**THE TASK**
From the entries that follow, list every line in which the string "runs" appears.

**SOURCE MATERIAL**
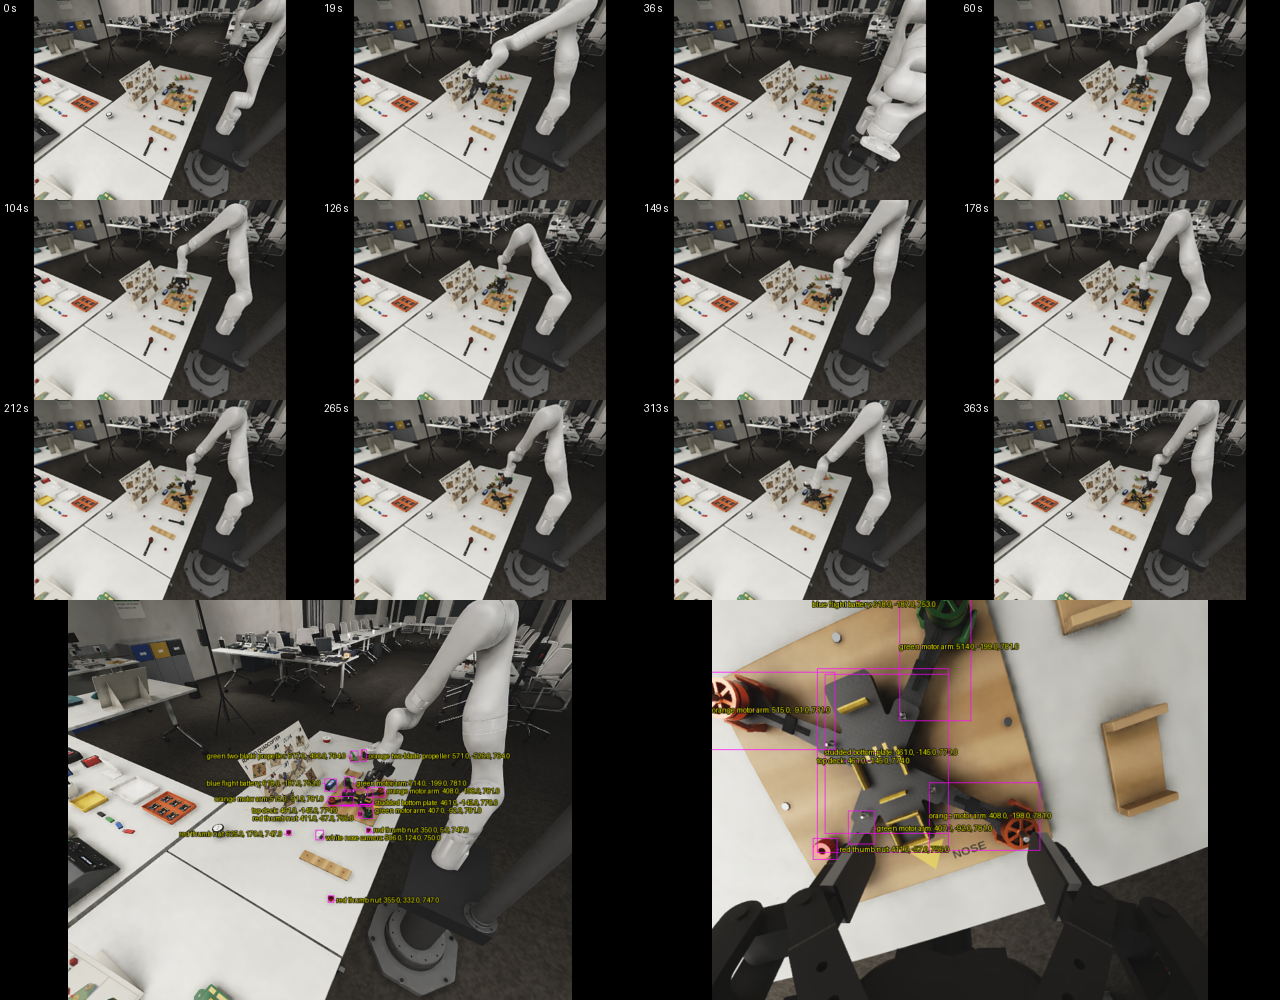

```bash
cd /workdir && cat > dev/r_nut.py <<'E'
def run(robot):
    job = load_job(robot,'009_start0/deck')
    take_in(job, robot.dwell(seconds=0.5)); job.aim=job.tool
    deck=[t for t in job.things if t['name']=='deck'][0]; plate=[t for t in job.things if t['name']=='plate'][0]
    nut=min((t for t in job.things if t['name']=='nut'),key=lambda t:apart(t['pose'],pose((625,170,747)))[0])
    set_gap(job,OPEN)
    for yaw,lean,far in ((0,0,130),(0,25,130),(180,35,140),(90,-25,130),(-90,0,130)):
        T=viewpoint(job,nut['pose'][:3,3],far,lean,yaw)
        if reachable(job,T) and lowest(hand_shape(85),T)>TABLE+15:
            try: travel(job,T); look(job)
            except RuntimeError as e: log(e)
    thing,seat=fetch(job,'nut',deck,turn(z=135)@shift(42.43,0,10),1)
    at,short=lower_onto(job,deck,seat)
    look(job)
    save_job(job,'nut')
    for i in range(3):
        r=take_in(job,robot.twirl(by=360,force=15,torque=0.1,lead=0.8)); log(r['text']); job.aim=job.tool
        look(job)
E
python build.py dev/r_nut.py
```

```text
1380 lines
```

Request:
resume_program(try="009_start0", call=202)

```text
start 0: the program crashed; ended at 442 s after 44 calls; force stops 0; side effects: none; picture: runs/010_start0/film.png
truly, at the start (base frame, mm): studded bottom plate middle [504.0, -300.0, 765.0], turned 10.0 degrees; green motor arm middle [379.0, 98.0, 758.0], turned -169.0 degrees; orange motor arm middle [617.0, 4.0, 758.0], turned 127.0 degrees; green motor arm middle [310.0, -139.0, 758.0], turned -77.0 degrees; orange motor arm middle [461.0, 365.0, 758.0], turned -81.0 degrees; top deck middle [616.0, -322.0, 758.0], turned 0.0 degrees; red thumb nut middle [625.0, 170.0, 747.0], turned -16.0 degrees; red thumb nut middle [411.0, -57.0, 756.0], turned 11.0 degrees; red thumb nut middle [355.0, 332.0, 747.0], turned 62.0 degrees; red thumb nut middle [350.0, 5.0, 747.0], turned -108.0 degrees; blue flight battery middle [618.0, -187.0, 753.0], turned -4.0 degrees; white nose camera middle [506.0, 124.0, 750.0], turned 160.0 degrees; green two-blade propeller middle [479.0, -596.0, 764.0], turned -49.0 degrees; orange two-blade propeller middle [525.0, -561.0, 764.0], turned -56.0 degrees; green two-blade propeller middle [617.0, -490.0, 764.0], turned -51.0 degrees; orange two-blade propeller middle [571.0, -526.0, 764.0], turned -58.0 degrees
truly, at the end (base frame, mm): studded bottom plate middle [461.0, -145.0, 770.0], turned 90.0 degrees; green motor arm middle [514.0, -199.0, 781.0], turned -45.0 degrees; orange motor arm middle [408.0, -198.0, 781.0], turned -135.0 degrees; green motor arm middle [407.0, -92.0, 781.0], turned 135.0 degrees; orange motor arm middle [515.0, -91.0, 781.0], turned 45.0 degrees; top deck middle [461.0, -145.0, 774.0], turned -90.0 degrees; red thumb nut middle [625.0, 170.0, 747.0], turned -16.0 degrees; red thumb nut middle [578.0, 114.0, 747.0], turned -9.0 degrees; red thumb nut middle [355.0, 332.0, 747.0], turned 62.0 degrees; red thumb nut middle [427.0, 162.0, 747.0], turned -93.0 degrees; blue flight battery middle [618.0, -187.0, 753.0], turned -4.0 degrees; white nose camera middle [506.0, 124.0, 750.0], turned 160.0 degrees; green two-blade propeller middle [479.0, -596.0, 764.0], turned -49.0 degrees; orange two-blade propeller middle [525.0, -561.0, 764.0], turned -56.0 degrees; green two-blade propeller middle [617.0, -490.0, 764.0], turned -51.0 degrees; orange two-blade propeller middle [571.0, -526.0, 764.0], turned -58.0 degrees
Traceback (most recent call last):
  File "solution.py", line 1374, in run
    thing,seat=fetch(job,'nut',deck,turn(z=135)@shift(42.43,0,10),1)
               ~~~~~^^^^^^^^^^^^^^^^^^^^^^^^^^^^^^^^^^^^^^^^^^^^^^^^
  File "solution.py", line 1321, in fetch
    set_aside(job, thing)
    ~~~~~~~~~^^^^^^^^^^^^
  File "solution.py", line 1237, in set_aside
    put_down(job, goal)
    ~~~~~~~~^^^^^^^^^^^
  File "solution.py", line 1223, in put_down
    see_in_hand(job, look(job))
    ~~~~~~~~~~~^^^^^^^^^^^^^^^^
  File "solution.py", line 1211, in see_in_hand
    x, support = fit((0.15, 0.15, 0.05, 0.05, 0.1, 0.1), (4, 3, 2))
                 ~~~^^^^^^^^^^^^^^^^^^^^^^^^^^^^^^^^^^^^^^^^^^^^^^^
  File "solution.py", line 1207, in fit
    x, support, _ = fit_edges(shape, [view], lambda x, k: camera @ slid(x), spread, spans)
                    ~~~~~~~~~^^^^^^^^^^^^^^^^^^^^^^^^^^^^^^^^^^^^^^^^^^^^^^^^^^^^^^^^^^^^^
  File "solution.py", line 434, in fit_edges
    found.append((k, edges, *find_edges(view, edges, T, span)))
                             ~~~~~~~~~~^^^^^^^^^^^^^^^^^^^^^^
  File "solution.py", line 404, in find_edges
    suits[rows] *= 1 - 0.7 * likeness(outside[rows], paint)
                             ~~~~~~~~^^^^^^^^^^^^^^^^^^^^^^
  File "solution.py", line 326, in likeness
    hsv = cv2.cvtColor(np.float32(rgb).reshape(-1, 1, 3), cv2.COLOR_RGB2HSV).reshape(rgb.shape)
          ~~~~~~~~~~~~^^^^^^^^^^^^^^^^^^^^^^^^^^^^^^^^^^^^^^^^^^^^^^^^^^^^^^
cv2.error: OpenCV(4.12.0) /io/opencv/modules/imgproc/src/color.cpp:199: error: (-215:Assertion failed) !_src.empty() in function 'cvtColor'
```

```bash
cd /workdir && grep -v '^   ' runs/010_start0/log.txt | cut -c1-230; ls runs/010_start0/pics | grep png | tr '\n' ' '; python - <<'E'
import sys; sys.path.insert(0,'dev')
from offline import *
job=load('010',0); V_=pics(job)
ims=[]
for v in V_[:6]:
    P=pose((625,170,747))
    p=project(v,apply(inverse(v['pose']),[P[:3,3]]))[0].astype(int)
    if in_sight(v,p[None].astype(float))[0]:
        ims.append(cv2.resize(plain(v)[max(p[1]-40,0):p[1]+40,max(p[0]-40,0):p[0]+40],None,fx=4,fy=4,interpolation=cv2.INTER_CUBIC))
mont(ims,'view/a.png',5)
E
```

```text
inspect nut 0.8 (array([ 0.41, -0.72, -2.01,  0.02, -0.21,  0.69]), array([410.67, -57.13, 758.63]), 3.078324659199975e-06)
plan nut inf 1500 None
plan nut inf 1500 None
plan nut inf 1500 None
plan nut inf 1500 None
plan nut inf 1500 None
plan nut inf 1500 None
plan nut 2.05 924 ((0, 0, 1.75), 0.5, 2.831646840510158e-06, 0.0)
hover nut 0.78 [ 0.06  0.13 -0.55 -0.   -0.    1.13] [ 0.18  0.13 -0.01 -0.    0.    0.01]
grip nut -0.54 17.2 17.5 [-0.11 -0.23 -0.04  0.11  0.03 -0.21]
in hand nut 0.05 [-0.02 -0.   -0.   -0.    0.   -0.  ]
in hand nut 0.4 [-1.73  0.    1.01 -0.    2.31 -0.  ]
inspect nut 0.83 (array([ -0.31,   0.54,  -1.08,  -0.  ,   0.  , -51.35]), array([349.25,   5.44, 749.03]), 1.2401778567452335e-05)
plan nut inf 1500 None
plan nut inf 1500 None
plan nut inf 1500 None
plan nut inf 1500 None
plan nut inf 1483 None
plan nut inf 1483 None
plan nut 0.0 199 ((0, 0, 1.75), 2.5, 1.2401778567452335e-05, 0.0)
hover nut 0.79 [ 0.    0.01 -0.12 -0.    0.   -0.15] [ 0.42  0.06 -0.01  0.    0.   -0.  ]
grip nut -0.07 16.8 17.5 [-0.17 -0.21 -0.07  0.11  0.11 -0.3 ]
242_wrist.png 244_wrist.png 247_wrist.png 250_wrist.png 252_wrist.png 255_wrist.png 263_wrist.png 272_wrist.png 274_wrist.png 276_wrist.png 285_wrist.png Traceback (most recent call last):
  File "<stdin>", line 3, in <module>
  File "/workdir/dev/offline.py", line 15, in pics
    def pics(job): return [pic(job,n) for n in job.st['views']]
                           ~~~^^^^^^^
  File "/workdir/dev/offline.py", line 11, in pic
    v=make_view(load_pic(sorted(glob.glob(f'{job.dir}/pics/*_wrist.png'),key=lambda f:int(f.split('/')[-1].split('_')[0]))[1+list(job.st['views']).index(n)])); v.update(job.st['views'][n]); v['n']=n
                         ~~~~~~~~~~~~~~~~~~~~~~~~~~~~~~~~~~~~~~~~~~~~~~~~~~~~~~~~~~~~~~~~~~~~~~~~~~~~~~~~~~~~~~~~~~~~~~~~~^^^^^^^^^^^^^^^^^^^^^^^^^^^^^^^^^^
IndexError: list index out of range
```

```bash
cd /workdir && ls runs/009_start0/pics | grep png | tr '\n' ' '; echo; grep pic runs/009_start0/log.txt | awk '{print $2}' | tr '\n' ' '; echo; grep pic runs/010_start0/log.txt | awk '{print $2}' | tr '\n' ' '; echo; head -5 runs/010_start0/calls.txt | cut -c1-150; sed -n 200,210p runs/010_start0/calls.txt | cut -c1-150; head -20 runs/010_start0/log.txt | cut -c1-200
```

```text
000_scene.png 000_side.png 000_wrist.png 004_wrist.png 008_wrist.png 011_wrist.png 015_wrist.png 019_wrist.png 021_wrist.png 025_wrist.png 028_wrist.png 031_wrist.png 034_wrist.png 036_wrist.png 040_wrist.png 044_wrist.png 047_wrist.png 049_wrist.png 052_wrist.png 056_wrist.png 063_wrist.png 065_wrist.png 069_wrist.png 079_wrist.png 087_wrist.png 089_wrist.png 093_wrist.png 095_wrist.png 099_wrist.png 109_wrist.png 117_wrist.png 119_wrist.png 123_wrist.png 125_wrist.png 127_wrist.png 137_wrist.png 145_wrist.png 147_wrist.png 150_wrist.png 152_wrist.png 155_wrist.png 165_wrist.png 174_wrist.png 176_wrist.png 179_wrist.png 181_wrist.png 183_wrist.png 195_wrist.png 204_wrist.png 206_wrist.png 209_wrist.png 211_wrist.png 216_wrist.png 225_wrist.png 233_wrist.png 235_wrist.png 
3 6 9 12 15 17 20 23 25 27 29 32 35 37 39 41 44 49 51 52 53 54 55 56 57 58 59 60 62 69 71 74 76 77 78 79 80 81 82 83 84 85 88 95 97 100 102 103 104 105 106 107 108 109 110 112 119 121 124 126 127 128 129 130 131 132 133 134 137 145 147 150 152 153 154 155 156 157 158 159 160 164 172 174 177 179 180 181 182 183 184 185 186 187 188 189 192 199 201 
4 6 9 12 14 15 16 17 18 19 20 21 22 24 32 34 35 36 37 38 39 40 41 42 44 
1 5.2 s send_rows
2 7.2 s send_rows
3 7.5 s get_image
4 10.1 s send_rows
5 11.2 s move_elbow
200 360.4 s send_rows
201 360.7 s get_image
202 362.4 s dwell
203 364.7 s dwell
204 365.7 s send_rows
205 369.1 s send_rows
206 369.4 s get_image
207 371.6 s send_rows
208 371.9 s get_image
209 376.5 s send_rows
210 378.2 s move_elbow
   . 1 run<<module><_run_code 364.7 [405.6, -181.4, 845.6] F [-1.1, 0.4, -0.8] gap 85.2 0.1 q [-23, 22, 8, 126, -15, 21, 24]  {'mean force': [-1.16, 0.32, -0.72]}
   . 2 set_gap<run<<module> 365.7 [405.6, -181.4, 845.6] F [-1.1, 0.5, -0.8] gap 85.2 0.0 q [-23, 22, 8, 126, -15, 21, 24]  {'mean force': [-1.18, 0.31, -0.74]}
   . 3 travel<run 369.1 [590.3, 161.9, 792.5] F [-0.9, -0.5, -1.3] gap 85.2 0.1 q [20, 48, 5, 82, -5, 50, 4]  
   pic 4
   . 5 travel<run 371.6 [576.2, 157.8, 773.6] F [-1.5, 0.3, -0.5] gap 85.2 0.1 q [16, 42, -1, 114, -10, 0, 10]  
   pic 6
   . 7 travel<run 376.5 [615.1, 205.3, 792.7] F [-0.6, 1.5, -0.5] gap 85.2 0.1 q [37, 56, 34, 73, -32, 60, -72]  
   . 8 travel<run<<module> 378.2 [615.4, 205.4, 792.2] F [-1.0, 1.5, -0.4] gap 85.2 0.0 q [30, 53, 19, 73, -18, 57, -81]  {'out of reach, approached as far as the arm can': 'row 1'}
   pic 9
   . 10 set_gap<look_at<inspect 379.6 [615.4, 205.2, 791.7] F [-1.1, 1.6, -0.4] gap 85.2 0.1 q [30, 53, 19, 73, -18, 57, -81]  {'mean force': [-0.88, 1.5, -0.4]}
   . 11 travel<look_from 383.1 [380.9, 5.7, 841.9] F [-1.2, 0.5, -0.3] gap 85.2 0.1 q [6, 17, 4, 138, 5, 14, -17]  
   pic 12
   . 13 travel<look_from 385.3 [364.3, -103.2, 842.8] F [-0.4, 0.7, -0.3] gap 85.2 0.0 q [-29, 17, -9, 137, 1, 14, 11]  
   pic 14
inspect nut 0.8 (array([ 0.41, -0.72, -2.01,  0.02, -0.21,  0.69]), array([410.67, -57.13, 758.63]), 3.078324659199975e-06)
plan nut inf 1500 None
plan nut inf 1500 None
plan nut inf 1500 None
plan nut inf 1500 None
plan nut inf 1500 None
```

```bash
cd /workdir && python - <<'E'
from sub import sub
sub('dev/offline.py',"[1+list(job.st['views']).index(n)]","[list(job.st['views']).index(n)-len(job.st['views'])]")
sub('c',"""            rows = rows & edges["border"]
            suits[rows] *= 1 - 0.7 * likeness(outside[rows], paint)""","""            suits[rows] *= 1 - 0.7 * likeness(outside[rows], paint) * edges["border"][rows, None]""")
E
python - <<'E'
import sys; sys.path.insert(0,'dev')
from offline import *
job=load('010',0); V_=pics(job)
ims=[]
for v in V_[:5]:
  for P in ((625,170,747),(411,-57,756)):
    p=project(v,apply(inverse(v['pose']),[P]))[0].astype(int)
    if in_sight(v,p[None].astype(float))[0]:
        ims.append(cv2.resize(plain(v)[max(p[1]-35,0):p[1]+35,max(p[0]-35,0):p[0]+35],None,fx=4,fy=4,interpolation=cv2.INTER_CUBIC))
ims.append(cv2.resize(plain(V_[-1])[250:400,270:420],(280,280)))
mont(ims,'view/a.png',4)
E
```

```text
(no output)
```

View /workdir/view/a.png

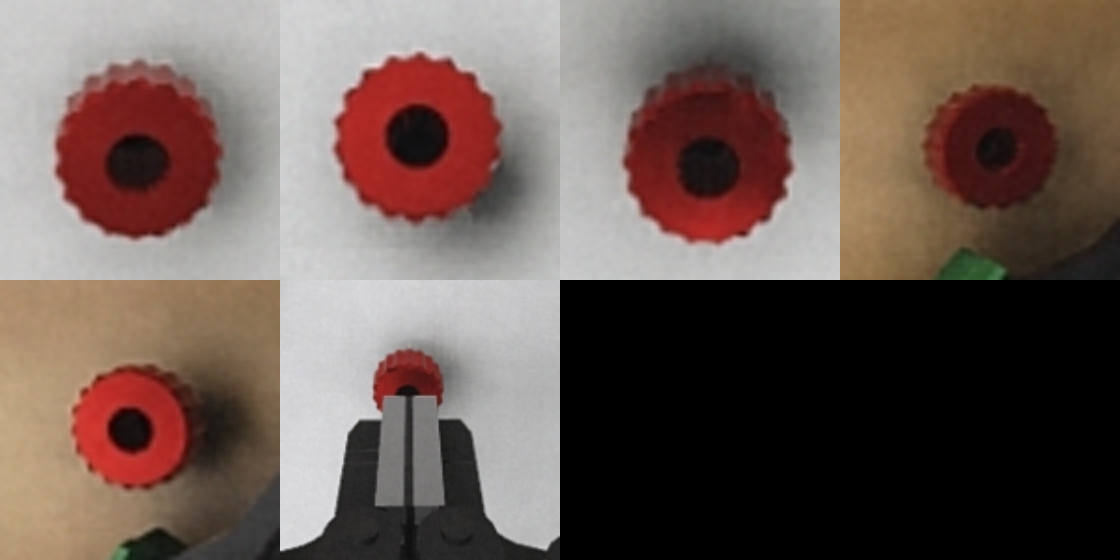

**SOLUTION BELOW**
start 0: the program crashed; ended at 442 s after 44 calls; force stops 0; side effects: none; picture: runs/010_start0/film.png
cd /workdir && grep -v '^   ' runs/010_start0/log.txt | cut -c1-230; ls runs/010_start0/pics | grep png | tr '\n' ' '; python - <<'E'
cd /workdir && ls runs/009_start0/pics | grep png | tr '\n' ' '; echo; grep pic runs/009_start0/log.txt | awk '{print $2}' | tr '\n' ' '; echo; grep pic runs/010_start0/log.txt | awk '{print $2}' | tr '\n' ' '; echo; head -5 runs/010_start0/calls.txt | cut -c1-150; sed -n 200,210p runs/010_start0/calls.txt | cut -c1-150; head -20 runs/010_start0/log.txt | cut -c1-200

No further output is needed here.